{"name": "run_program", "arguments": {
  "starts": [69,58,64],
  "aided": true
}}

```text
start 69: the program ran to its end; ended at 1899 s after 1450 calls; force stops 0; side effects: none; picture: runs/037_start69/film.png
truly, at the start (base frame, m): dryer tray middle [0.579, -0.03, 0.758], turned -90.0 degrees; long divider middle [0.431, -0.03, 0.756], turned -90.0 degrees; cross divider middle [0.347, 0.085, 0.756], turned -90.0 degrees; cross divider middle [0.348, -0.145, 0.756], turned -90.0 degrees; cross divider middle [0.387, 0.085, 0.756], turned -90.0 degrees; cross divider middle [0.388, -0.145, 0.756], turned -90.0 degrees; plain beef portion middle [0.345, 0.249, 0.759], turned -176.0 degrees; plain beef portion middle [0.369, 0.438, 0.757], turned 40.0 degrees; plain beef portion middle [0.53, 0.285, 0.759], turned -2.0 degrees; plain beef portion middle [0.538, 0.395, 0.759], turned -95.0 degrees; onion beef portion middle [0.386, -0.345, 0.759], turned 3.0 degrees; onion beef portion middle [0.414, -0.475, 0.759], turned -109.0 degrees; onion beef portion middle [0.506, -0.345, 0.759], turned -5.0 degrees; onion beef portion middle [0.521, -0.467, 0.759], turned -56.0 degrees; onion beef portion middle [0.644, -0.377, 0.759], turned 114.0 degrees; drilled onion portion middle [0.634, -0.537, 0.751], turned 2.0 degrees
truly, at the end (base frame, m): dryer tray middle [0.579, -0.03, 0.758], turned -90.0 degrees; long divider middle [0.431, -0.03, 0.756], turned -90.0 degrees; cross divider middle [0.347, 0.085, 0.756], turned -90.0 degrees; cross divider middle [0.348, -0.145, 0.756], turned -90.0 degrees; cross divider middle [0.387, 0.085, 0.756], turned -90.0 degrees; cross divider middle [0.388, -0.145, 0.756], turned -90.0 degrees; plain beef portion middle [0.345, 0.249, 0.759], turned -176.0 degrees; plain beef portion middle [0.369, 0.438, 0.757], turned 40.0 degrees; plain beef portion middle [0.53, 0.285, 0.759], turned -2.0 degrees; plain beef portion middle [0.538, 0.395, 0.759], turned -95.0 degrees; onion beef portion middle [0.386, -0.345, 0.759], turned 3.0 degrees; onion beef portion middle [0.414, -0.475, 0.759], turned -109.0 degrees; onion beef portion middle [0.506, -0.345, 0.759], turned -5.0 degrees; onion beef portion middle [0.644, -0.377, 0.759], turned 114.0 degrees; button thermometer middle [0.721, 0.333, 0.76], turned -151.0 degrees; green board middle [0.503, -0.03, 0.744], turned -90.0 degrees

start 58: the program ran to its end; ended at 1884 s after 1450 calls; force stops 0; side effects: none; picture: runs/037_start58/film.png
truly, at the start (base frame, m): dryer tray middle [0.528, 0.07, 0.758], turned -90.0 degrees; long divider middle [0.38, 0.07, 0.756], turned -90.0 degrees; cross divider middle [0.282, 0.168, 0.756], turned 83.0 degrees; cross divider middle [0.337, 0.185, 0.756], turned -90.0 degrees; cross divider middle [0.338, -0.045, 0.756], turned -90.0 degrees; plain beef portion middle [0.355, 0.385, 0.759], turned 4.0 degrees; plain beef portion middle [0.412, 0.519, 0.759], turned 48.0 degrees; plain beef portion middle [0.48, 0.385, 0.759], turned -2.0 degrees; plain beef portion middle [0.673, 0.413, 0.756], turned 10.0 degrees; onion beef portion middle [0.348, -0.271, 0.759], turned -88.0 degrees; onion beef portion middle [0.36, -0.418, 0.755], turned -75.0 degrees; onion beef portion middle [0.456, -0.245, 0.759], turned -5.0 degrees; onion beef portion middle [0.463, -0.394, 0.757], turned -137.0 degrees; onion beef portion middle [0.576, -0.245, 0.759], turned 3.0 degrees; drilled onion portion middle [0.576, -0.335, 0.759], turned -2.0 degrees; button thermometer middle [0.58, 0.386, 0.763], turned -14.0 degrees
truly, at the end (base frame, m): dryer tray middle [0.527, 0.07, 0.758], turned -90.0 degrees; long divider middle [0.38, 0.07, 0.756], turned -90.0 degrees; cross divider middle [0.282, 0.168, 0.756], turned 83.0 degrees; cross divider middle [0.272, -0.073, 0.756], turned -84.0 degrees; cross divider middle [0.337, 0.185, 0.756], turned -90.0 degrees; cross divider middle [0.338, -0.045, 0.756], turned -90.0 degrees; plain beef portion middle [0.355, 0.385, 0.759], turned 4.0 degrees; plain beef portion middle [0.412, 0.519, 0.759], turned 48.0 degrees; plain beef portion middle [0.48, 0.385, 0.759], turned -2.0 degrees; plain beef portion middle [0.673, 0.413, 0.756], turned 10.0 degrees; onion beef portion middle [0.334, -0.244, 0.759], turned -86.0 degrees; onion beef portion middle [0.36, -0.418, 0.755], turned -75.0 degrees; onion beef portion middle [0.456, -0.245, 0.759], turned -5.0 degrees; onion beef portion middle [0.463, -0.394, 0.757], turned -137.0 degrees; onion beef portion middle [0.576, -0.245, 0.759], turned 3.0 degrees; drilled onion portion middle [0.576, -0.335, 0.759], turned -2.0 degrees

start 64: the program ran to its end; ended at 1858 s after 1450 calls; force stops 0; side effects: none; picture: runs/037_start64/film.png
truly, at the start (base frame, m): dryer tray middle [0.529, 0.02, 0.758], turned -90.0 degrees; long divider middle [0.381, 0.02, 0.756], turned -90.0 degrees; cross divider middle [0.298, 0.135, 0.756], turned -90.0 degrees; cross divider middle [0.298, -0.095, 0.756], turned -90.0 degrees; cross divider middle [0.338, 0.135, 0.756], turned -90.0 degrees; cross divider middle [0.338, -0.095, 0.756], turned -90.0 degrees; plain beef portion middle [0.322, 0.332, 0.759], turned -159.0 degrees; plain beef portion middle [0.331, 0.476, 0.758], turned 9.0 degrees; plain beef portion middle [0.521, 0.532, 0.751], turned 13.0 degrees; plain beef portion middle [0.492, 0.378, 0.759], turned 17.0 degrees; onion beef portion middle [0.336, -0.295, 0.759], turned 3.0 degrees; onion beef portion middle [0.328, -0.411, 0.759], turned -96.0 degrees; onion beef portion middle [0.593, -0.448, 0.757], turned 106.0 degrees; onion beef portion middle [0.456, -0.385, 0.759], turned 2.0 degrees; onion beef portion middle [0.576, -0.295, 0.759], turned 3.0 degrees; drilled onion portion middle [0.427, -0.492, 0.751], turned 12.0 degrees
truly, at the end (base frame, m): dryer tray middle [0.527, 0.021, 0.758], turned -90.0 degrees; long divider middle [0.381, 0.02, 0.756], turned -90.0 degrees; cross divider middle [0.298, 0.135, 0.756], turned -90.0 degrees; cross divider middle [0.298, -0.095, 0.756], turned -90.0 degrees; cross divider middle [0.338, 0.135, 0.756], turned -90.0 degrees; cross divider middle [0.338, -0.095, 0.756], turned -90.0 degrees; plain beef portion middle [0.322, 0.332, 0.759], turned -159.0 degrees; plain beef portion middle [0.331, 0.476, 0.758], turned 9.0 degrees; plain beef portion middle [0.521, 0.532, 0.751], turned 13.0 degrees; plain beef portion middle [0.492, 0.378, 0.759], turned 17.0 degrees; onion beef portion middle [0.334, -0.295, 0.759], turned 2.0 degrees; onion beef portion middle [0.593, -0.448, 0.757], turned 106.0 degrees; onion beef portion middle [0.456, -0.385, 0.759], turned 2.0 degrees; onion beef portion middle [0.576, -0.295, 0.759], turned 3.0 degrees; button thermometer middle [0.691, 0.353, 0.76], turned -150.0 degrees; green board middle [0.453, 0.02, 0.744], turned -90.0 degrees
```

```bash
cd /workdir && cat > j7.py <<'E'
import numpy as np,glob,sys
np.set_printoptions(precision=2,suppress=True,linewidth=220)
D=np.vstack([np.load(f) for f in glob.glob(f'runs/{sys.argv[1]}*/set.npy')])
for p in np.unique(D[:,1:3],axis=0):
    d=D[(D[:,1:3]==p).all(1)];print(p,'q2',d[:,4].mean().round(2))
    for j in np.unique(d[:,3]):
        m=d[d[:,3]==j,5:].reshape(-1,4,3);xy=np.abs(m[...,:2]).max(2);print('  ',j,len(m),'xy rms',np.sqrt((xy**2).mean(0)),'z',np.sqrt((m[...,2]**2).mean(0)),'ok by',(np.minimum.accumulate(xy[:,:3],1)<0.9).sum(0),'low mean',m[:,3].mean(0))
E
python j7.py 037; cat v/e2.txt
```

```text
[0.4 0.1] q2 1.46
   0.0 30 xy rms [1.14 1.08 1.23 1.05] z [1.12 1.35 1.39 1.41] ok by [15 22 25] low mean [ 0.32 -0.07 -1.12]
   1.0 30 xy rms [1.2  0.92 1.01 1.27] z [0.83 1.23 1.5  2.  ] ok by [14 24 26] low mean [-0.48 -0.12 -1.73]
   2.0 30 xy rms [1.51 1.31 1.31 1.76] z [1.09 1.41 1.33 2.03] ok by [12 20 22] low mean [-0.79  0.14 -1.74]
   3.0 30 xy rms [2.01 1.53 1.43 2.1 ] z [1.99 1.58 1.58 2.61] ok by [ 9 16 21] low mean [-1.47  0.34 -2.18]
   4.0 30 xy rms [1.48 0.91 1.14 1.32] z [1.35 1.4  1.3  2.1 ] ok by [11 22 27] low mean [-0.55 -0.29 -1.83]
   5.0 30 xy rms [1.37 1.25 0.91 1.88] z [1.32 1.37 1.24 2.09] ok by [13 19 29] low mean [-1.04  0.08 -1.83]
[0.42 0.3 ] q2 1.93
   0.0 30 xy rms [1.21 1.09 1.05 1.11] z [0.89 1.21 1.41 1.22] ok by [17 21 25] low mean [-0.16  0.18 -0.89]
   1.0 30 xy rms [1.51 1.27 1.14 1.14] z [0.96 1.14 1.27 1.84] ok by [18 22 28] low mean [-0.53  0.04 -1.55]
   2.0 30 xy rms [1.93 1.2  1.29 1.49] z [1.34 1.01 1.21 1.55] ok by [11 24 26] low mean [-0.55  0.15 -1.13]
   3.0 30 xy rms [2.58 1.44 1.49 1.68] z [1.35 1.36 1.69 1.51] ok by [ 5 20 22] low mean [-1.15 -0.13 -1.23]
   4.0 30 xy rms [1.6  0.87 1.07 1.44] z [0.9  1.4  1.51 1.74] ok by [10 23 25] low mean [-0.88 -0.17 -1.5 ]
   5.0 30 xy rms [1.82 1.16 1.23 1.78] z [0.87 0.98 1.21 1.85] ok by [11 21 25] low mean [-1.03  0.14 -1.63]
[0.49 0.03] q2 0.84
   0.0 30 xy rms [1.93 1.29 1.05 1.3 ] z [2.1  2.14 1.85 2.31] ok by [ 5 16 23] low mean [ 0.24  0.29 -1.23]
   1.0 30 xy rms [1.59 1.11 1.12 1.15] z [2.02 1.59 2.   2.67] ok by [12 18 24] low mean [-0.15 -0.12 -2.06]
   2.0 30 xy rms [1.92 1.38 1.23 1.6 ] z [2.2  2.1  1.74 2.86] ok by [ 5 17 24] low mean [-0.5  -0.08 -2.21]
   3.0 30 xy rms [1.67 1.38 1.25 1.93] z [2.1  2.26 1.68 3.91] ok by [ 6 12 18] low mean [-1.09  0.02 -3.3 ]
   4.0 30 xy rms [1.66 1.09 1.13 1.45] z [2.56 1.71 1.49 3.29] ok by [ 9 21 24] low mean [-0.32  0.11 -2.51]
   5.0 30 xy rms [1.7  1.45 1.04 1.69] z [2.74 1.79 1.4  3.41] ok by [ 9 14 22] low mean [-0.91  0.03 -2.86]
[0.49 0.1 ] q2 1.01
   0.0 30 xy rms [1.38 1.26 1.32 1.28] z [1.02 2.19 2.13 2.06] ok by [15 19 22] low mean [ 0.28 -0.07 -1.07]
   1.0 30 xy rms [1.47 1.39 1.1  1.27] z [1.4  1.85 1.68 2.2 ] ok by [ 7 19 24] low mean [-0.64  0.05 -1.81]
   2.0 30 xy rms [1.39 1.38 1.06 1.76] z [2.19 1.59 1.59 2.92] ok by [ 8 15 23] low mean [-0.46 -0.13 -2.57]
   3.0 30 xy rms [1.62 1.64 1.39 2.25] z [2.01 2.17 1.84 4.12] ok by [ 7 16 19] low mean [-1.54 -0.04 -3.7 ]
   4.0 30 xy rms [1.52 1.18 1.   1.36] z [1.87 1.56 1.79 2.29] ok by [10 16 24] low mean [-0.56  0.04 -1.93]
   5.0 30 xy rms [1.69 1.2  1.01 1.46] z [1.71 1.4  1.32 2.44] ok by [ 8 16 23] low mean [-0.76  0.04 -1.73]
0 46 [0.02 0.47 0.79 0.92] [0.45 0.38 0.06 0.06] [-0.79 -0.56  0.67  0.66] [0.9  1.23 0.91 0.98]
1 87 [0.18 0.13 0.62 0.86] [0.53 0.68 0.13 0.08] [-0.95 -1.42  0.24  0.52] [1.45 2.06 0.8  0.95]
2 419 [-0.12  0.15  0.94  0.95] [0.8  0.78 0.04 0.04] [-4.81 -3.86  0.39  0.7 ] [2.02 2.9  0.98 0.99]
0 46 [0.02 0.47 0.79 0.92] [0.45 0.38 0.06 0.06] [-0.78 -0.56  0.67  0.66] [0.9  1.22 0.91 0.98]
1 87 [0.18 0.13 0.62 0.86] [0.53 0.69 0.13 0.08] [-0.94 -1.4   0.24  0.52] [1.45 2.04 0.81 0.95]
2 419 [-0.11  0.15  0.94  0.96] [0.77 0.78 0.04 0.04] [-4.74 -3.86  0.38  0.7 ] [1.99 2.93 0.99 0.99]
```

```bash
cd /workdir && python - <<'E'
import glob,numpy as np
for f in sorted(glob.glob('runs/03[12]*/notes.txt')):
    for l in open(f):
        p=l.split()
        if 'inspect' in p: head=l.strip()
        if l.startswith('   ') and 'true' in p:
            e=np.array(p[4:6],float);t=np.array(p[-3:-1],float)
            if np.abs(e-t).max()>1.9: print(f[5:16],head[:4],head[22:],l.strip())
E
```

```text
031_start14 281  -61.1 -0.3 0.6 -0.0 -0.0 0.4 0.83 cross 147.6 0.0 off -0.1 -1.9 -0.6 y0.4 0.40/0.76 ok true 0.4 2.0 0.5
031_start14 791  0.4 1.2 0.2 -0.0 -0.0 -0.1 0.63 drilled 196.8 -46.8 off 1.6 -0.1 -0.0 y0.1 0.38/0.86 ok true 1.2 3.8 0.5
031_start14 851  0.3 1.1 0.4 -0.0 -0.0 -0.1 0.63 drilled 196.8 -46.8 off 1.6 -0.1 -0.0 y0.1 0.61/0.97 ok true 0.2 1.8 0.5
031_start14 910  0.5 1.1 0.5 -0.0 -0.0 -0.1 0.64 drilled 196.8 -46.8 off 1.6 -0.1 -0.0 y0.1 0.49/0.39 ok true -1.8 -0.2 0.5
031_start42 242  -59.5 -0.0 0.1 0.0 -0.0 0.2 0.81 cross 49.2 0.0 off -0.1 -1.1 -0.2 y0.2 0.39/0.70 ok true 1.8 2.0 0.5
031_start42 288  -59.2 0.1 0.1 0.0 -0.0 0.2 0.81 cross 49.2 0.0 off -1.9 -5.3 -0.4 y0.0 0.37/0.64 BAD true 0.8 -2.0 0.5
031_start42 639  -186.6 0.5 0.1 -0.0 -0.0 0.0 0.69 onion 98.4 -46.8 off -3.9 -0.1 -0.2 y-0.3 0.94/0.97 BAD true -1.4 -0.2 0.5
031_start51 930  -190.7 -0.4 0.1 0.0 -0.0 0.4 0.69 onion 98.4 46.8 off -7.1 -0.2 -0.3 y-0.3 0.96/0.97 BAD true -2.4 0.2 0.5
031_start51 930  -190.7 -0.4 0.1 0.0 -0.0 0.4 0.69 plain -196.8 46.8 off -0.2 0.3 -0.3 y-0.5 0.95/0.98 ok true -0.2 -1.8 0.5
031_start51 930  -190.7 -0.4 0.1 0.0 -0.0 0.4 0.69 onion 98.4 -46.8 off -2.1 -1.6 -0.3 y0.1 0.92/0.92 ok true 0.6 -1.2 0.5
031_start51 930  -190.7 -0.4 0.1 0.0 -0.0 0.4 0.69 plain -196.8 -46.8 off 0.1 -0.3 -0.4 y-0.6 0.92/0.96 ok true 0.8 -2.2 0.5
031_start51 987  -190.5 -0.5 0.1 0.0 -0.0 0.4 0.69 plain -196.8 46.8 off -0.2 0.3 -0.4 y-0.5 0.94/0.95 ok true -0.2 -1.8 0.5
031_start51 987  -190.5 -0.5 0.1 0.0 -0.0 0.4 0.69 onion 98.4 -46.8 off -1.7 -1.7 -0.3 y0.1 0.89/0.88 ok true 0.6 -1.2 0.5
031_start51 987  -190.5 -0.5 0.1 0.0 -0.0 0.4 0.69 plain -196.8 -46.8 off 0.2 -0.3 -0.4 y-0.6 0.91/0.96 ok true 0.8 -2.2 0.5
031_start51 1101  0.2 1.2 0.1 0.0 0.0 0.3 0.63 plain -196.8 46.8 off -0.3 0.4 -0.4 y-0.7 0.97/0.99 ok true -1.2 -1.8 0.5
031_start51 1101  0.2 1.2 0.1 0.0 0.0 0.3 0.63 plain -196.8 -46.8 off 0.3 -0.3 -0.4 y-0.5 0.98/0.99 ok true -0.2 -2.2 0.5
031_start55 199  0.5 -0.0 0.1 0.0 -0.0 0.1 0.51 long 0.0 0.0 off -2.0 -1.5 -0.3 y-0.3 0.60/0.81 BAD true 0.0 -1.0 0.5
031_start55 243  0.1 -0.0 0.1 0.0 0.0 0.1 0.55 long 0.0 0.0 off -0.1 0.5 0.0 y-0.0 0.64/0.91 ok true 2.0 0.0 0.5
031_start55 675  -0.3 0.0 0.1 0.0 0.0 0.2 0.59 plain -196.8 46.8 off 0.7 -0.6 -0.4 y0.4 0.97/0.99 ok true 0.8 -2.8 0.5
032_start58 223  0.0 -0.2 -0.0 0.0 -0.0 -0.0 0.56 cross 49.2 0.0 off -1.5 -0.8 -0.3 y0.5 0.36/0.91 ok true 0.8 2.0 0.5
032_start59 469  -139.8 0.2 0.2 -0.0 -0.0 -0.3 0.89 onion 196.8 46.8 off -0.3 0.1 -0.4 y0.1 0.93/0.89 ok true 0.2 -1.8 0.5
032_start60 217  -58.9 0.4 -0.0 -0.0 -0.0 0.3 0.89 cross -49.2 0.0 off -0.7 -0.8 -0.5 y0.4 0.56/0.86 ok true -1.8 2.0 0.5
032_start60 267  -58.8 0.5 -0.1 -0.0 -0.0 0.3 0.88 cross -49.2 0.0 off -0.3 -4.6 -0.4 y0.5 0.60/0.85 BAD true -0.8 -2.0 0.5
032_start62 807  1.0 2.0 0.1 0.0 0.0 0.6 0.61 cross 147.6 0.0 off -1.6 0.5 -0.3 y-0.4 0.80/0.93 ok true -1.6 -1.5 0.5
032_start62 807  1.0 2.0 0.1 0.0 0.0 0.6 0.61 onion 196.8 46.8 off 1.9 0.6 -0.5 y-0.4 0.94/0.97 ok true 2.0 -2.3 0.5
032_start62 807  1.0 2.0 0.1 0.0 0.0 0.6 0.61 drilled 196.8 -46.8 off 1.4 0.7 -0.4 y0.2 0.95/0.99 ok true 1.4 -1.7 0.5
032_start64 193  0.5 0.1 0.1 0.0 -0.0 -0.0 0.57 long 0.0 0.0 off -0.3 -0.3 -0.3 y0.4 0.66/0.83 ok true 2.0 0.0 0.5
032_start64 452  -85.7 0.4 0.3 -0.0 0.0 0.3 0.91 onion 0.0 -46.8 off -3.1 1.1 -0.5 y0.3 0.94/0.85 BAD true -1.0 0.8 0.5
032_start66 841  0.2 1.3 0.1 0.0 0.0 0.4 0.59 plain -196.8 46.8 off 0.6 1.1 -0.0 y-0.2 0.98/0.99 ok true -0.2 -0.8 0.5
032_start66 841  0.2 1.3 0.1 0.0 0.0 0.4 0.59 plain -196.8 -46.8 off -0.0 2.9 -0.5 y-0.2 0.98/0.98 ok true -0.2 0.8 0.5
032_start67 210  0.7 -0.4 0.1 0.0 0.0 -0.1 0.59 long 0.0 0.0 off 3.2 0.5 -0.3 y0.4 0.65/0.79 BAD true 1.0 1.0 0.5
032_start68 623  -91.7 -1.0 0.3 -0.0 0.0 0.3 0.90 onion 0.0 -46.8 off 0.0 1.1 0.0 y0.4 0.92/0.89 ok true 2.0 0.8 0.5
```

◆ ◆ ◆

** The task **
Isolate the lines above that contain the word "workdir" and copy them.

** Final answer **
cd /workdir && cat > j7.py <<'E'
cd /workdir && python - <<'E'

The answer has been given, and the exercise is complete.